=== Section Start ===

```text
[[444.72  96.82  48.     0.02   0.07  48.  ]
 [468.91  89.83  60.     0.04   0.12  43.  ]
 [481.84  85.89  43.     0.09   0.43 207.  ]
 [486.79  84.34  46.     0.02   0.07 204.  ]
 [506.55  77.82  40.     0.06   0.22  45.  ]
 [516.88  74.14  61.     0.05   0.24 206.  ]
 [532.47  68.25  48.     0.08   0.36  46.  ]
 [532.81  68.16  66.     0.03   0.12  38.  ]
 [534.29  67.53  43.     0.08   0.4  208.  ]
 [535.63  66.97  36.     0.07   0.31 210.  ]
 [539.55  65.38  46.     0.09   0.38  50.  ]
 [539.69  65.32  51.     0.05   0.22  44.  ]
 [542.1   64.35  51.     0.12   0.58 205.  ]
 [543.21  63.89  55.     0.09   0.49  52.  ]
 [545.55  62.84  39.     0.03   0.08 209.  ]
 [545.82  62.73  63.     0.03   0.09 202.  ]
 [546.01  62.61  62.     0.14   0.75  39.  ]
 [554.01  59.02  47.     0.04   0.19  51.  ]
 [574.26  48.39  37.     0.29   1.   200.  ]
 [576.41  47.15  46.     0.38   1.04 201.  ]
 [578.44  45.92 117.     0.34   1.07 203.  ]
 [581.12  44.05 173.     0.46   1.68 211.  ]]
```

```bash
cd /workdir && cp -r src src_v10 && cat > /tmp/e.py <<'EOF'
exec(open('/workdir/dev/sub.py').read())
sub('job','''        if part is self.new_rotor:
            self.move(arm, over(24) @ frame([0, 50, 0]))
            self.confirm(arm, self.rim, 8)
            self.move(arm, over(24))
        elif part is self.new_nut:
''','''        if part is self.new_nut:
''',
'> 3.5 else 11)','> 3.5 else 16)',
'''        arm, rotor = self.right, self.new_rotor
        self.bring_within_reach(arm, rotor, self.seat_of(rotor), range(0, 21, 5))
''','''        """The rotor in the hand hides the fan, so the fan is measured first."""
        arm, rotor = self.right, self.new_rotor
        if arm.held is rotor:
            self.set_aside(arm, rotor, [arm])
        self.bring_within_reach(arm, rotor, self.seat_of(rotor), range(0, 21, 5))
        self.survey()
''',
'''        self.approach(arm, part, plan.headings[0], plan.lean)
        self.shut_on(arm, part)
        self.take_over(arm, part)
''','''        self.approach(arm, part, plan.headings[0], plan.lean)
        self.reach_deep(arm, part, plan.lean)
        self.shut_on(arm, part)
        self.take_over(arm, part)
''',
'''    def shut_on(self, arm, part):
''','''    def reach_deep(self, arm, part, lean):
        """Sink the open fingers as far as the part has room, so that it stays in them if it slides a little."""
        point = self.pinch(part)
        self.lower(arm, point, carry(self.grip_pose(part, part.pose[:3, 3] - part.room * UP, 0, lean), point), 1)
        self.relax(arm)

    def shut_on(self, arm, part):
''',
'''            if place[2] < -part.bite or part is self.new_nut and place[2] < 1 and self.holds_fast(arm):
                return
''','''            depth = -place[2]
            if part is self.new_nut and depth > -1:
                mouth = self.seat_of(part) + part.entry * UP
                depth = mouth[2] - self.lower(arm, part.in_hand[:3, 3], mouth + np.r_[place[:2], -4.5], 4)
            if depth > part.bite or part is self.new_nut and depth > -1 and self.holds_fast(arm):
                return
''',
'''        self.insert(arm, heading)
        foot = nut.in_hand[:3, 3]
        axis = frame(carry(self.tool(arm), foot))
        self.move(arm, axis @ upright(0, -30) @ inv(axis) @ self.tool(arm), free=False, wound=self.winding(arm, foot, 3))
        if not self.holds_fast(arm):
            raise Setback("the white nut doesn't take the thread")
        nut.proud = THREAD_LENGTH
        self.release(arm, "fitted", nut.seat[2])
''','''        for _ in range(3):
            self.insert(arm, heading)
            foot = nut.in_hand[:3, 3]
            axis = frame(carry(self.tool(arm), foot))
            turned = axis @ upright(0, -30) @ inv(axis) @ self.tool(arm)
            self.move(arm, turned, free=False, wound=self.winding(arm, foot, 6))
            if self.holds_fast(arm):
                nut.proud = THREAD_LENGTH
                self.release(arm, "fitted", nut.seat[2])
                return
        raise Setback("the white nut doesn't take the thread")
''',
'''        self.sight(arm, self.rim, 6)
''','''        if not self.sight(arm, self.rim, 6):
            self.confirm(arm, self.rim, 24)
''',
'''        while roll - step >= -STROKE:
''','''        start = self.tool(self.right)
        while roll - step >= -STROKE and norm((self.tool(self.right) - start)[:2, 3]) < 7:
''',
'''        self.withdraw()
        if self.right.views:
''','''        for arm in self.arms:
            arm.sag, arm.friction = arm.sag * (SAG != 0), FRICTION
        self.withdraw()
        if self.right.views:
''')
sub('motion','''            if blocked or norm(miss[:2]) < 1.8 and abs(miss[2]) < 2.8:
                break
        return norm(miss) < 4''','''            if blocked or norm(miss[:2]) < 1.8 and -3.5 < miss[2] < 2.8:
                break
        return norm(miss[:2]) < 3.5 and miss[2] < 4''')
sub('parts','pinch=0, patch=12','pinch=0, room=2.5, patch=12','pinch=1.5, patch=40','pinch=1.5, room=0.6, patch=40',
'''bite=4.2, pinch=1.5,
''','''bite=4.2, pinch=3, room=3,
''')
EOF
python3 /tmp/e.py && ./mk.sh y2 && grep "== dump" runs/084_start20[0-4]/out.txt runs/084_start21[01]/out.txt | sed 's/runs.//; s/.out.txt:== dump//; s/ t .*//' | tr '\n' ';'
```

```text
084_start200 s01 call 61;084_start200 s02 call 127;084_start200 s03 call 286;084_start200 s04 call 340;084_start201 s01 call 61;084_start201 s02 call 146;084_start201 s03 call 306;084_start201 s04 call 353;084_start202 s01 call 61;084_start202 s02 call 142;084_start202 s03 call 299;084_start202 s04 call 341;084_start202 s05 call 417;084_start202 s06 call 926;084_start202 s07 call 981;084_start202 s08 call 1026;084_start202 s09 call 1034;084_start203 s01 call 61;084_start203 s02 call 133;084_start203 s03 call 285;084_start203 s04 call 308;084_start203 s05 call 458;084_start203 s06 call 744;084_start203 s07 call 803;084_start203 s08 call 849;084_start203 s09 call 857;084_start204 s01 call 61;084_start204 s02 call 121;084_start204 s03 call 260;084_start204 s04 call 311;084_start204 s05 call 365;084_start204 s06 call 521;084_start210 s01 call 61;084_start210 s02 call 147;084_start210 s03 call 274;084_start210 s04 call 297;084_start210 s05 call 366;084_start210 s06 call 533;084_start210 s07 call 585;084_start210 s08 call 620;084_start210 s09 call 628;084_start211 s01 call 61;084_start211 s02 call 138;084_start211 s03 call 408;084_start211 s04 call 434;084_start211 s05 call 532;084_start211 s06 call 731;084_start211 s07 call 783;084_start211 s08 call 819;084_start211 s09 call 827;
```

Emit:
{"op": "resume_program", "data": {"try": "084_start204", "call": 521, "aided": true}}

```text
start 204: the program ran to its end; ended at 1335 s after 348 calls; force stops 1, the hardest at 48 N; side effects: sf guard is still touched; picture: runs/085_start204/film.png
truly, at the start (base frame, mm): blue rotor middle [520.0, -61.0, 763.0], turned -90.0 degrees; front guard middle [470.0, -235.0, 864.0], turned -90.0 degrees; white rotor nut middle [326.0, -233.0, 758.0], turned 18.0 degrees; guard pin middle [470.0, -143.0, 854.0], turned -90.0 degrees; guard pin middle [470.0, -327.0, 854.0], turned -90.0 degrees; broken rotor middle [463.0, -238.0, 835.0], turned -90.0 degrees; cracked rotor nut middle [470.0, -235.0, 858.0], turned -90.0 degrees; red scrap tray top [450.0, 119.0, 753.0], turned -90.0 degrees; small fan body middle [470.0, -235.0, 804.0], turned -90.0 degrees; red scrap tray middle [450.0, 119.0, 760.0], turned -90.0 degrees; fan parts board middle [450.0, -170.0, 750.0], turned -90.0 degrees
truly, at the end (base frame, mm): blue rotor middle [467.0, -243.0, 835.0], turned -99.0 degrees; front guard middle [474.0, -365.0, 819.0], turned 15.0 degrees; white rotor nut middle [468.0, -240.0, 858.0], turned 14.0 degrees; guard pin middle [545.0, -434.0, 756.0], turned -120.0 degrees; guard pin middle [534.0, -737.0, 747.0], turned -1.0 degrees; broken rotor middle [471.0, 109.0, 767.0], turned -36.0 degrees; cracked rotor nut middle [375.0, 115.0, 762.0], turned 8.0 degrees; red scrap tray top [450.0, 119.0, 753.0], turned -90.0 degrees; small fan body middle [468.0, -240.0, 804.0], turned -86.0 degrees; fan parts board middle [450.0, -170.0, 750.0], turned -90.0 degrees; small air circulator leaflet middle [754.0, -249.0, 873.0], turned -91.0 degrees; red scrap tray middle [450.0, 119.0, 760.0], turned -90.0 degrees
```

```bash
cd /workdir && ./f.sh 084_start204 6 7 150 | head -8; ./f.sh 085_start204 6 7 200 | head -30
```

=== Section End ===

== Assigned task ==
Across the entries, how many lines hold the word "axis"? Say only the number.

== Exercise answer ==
4